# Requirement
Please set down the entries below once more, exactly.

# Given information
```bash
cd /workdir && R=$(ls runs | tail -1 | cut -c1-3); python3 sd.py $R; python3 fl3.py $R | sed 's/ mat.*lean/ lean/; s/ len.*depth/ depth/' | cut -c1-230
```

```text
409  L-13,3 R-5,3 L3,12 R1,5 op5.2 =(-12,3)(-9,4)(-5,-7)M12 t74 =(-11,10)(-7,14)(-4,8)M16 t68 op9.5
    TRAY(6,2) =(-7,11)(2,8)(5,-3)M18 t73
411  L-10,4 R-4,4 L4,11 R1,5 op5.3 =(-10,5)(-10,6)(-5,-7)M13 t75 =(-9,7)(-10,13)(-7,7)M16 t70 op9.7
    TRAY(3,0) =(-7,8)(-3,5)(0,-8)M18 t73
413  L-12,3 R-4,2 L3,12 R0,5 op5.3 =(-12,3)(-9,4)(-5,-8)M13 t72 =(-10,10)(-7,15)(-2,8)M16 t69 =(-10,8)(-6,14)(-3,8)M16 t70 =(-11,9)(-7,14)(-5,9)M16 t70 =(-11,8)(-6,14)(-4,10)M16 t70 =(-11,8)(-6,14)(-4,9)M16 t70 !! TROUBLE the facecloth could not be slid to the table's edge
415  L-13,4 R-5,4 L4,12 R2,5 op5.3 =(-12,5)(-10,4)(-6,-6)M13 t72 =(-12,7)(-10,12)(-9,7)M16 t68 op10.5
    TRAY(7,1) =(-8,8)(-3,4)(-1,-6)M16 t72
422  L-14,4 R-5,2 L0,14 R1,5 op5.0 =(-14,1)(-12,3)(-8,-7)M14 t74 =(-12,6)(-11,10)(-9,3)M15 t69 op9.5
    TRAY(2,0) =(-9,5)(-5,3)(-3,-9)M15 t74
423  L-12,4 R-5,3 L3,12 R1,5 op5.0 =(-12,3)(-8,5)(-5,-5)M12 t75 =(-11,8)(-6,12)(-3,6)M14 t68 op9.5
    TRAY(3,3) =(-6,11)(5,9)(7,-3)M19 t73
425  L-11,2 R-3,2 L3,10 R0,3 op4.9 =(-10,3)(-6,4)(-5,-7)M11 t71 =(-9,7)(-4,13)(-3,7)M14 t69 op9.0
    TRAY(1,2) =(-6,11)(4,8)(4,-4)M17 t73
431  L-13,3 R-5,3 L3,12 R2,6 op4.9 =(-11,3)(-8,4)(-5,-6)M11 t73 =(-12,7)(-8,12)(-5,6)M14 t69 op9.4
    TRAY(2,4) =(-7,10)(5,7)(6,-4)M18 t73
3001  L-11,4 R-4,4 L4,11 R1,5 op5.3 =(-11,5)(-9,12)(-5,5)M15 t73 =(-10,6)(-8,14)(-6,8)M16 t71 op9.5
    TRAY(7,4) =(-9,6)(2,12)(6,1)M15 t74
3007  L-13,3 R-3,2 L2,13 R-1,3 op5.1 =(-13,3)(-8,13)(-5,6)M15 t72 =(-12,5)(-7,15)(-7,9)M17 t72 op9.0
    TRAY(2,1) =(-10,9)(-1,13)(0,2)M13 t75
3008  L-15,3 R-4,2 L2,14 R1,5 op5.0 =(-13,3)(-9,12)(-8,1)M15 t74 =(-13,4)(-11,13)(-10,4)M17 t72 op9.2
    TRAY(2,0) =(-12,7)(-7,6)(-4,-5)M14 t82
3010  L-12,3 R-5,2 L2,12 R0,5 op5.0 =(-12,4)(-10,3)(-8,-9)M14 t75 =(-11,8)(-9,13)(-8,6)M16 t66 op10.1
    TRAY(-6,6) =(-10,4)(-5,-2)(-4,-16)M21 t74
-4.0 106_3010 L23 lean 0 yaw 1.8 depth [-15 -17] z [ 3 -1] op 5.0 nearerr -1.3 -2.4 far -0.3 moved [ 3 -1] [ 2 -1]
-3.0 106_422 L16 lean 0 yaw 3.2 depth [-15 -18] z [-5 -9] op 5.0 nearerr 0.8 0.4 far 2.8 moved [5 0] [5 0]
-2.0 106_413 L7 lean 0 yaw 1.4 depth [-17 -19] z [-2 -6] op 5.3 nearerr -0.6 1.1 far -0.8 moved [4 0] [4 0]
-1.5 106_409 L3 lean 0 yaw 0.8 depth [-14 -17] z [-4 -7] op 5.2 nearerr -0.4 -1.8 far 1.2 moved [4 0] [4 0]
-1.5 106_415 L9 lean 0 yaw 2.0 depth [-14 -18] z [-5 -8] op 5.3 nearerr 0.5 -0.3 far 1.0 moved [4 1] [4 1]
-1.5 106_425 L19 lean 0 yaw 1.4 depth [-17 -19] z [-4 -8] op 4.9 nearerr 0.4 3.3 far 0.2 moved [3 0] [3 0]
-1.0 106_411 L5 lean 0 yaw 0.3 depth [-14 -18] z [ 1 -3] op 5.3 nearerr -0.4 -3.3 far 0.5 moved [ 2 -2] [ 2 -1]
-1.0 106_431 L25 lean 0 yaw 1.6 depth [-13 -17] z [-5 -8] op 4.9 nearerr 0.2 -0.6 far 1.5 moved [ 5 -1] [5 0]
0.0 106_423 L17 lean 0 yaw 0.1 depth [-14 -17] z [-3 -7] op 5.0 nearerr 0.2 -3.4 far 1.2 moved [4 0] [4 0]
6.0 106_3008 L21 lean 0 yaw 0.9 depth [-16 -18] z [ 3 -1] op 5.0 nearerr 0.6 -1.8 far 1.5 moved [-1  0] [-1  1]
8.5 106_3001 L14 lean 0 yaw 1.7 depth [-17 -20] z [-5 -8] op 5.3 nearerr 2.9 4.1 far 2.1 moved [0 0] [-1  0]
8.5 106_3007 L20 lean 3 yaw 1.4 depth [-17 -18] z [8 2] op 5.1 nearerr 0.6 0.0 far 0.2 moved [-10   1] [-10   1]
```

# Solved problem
```bash
cd /workdir && R=$(ls runs | tail -1 | cut -c1-3); python3 sd.py $R; python3 fl3.py $R | sed 's/ mat.*lean/ lean/; s/ len.*depth/ depth/' | cut -c1-230
```

```text
409  L-13,3 R-5,3 L3,12 R1,5 op5.2 =(-12,3)(-9,4)(-5,-7)M12 t74 =(-11,10)(-7,14)(-4,8)M16 t68 op9.5
    TRAY(6,2) =(-7,11)(2,8)(5,-3)M18 t73
411  L-10,4 R-4,4 L4,11 R1,5 op5.3 =(-10,5)(-10,6)(-5,-7)M13 t75 =(-9,7)(-10,13)(-7,7)M16 t70 op9.7
    TRAY(3,0) =(-7,8)(-3,5)(0,-8)M18 t73
413  L-12,3 R-4,2 L3,12 R0,5 op5.3 =(-12,3)(-9,4)(-5,-8)M13 t72 =(-10,10)(-7,15)(-2,8)M16 t69 =(-10,8)(-6,14)(-3,8)M16 t70 =(-11,9)(-7,14)(-5,9)M16 t70 =(-11,8)(-6,14)(-4,10)M16 t70 =(-11,8)(-6,14)(-4,9)M16 t70 !! TROUBLE the facecloth could not be slid to the table's edge
415  L-13,4 R-5,4 L4,12 R2,5 op5.3 =(-12,5)(-10,4)(-6,-6)M13 t72 =(-12,7)(-10,12)(-9,7)M16 t68 op10.5
    TRAY(7,1) =(-8,8)(-3,4)(-1,-6)M16 t72
422  L-14,4 R-5,2 L0,14 R1,5 op5.0 =(-14,1)(-12,3)(-8,-7)M14 t74 =(-12,6)(-11,10)(-9,3)M15 t69 op9.5
    TRAY(2,0) =(-9,5)(-5,3)(-3,-9)M15 t74
423  L-12,4 R-5,3 L3,12 R1,5 op5.0 =(-12,3)(-8,5)(-5,-5)M12 t75 =(-11,8)(-6,12)(-3,6)M14 t68 op9.5
    TRAY(3,3) =(-6,11)(5,9)(7,-3)M19 t73
425  L-11,2 R-3,2 L3,10 R0,3 op4.9 =(-10,3)(-6,4)(-5,-7)M11 t71 =(-9,7)(-4,13)(-3,7)M14 t69 op9.0
    TRAY(1,2) =(-6,11)(4,8)(4,-4)M17 t73
431  L-13,3 R-5,3 L3,12 R2,6 op4.9 =(-11,3)(-8,4)(-5,-6)M11 t73 =(-12,7)(-8,12)(-5,6)M14 t69 op9.4
    TRAY(2,4) =(-7,10)(5,7)(6,-4)M18 t73
3001  L-11,4 R-4,4 L4,11 R1,5 op5.3 =(-11,5)(-9,12)(-5,5)M15 t73 =(-10,6)(-8,14)(-6,8)M16 t71 op9.5
    TRAY(7,4) =(-9,6)(2,12)(6,1)M15 t74
3007  L-13,3 R-3,2 L2,13 R-1,3 op5.1 =(-13,3)(-8,13)(-5,6)M15 t72 =(-12,5)(-7,15)(-7,9)M17 t72 op9.0
    TRAY(2,1) =(-10,9)(-1,13)(0,2)M13 t75
3008  L-15,3 R-4,2 L2,14 R1,5 op5.0 =(-13,3)(-9,12)(-8,1)M15 t74 =(-13,4)(-11,13)(-10,4)M17 t72 op9.2
    TRAY(2,0) =(-12,7)(-7,6)(-4,-5)M14 t82
3010  L-12,3 R-5,2 L2,12 R0,5 op5.0 =(-12,4)(-10,3)(-8,-9)M14 t75 =(-11,8)(-9,13)(-8,6)M16 t66 op10.1
    TRAY(-6,6) =(-10,4)(-5,-2)(-4,-16)M21 t74
-4.0 106_3010 L23 lean 0 yaw 1.8 depth [-15 -17] z [ 3 -1] op 5.0 nearerr -1.3 -2.4 far -0.3 moved [ 3 -1] [ 2 -1]
-3.0 106_422 L16 lean 0 yaw 3.2 depth [-15 -18] z [-5 -9] op 5.0 nearerr 0.8 0.4 far 2.8 moved [5 0] [5 0]
-2.0 106_413 L7 lean 0 yaw 1.4 depth [-17 -19] z [-2 -6] op 5.3 nearerr -0.6 1.1 far -0.8 moved [4 0] [4 0]
-1.5 106_409 L3 lean 0 yaw 0.8 depth [-14 -17] z [-4 -7] op 5.2 nearerr -0.4 -1.8 far 1.2 moved [4 0] [4 0]
-1.5 106_415 L9 lean 0 yaw 2.0 depth [-14 -18] z [-5 -8] op 5.3 nearerr 0.5 -0.3 far 1.0 moved [4 1] [4 1]
-1.5 106_425 L19 lean 0 yaw 1.4 depth [-17 -19] z [-4 -8] op 4.9 nearerr 0.4 3.3 far 0.2 moved [3 0] [3 0]
-1.0 106_411 L5 lean 0 yaw 0.3 depth [-14 -18] z [ 1 -3] op 5.3 nearerr -0.4 -3.3 far 0.5 moved [ 2 -2] [ 2 -1]
-1.0 106_431 L25 lean 0 yaw 1.6 depth [-13 -17] z [-5 -8] op 4.9 nearerr 0.2 -0.6 far 1.5 moved [ 5 -1] [5 0]
0.0 106_423 L17 lean 0 yaw 0.1 depth [-14 -17] z [-3 -7] op 5.0 nearerr 0.2 -3.4 far 1.2 moved [4 0] [4 0]
6.0 106_3008 L21 lean 0 yaw 0.9 depth [-16 -18] z [ 3 -1] op 5.0 nearerr 0.6 -1.8 far 1.5 moved [-1  0] [-1  1]
8.5 106_3001 L14 lean 0 yaw 1.7 depth [-17 -20] z [-5 -8] op 5.3 nearerr 2.9 4.1 far 2.1 moved [0 0] [-1  0]
8.5 106_3007 L20 lean 3 yaw 1.4 depth [-17 -18] z [8 2] op 5.1 nearerr 0.6 0.0 far 0.2 moved [-10   1] [-10   1]
```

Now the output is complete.